- Directed by: Ignacio Agüero
- Written by: Ignacio Agüero Fernando Villagrán
- Produced by: Ignacio Agüero Fernando Villagrán
- Cinematography: Gabriel Díaz Ricardo Lorca
- Music by: Giorgio Varas Cristián López
- Production companies: Ignacio Aguero & Asociados Amazonía films
- Release date: November 20, 2008;
- Running time: 80 minutes
- Country: Chile
- Language: Spanish

= Agustín's Newspaper =

Agustin's Newspaper (Spanish: El diario de Agustín) is a 2008 Chilean documentary film directed by Ignacio Agüero.

==Plot==
Journalism students start an investigation about the editorial line of El Mercurio S.A.P., a media corporation owned by Agustín Edwards Eastman that publishes Chilean daily newspapers El Mercurio, La Segunda, and Las Últimas Noticias.

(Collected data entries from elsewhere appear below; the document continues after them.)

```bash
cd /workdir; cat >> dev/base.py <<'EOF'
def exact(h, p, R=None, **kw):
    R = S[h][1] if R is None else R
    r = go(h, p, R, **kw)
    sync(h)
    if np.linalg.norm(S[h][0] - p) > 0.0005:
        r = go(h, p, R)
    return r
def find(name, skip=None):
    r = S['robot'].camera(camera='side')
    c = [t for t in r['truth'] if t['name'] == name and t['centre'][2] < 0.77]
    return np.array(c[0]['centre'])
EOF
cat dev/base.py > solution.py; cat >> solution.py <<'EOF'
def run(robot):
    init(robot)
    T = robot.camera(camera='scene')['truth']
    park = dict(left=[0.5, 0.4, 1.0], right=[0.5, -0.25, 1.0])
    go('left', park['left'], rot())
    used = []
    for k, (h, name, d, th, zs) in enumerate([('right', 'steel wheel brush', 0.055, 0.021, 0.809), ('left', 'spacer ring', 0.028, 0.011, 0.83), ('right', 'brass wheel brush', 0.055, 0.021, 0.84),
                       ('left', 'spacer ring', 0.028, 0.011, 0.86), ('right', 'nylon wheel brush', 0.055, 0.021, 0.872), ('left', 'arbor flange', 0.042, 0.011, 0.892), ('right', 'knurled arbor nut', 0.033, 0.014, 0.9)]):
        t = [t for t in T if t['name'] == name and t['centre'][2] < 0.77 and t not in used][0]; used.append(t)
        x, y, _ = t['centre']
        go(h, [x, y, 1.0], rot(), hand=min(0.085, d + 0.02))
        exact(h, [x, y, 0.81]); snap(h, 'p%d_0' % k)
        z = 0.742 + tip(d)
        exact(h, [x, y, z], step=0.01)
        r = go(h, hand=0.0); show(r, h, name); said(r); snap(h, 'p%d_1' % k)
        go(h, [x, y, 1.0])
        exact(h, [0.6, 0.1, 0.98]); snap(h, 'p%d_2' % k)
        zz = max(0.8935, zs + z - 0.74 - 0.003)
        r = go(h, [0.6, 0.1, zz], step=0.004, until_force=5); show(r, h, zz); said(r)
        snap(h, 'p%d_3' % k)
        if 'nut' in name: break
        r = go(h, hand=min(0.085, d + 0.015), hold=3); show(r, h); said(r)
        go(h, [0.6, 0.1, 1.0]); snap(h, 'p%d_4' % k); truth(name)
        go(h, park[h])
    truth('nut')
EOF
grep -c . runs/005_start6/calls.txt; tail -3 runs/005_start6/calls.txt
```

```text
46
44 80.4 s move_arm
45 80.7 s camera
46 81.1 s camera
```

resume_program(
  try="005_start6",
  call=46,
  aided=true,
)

The documentary focuses particularly on the role of El Mercurio, Chile’s leading conservative newspaper. The events covered include the land reform that occurred during the Eduardo Frei Montalva government, the opposition to Salvador Allende, the collaboration with Augusto Pinochet's military government, and the position held until the arrival of democracy in Chile. Overall, it presents a strong indictment of the newspaper and its editor, which are accused of public opinion manipulation, especially with disinformation campaigns.

==Chapters==
- I. El Mercurio Lies
- II. Foreign Help Is on the Way
- III. The 119
- IV. Crime of Passion
- V. A Guide for Society
- VI. Slanders and Libels
- VII. Epilogue

==Awards==
The film won an Altazor Award in 2009 for best director in a documentary film.